Second Chances

This is the third in a series depicting the author’s experience in Marine Corps boot camp; the story continues just after the “recruit” is injured in training and is given two choices.

A little surgery didn't slow Randy down for long.

After discovering I had popped a hernia during the third week of boot camp, my drill instructors quickly shipped me to the nearby naval hospital for examination.

The next morning a Marine Corps major strode into my ward, which I shared with several others–collectively called the “sick, lame, and lazy”–and stopped at my bed.

Now understand, to a “boot private,” a Marine Corps major is a lofty being, a member of the Mount Olympus club. The only other major I had run into thus far in my three-week Marine Corps career had chewed me out for rendering a totally inadequate salute.

So I scrambled to get out of my hospital bed and come to as good a position of “attention” as possible under the circumstances. But the major put his hand on my shoulder, lightly pushed me back, and said, “At ease, recruit, don’t get up.”

“Sir, aye, aye, sir,” I said, having learned that as a recruit, the first and last word when addressing anybody but another recruit was “sir” or “ma’am.” I tried to resume at least a respectful sitting position of attention, which wasn’t easy to do with a hernia.

A Fork In The Road

“Recruit,” the major said in a quiet and friendly tone, “you have a hernia, and you need surgery to fix it,” confirming what I already suspected.

“You have two choices,” he said casually, as though he was giving me a choice between mashed potatoes or French fries.

“You can go home today and have this surgery with a civilian doctor of your choice, and not have to come back. The Marine Corps would release you from your contract. You could stay home and carry on with your life. What would you think of that?”

At first glance, it sounded great. No more trash can-banging wake-up calls at zero-dark-thirty by drill instructors who loved their work. No more two minutes to shave and shower with 40 other guys, all at the same time. No more “duck” meals, where you “duck” into the chow hall, inhale a plate full of food, then “duck” back outside to do max pull-ups.
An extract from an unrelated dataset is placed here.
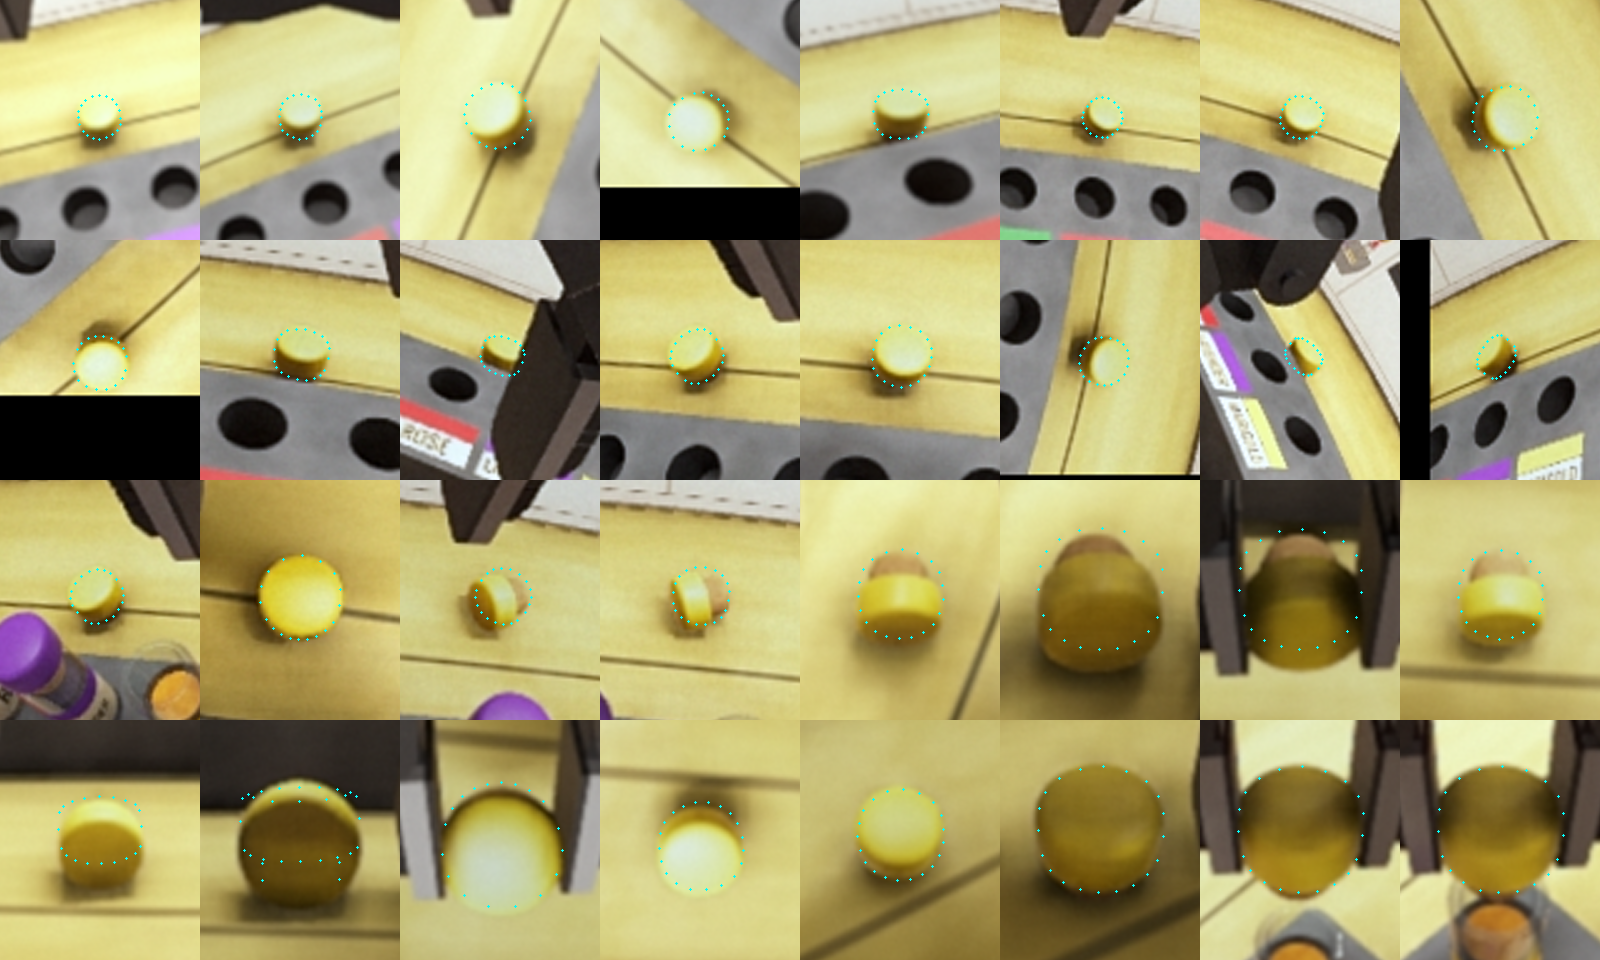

Sitting in that hospital bed, this choice was appealing.

“Sir, what’s my other choice, sir?” I asked hesitantly.

“You can stay here, get the operation, and we’ll send you back to a medical rehabilitation platoon until you’re mended, then send you back to a new platoon on their third week of training, and you can become a Marine,” he said, stopping abruptly and looking me dead in the eyes.

“What’s it gonna be, recruit? I don’t have all day.” His tone had changed dramatically.

I was faced with a Yogi Berra moment. Yogi said, “When you come to a fork in the road, take it.”

I didn’t realize at the time my decision would define me from that point forward.

Do I take the easy way out and go home, where I would probably regret quitting? Do I take the hard way out and go back to 10 more weeks of hell, which I would probably regret at some point?

I could see the major wasn’t going to give me much more time.

“Sir, I’ll stay,” I said, as every inch of my body and brain screamed, “What did you just say?!”

I had taken the fork. Right, wrong, or indifferent, the choice had been made.

“That is a good decision, son,” the major said, his voice now smooth and friendly again. “You will come to understand that you just made a man’s choice, not a boy’s.”

So I stayed, had the operation, spent a month on light duty, and then was assigned to a new platoon three weeks into its training.

Hitting A Wall

On the day I joined my new platoon of about 40 men, they were running their first time through the Marine Corps obstacle course, a gut-wrenching series of walls, ropes, hurdles, logs, and other torture devices to test agility, strength, and tenacity.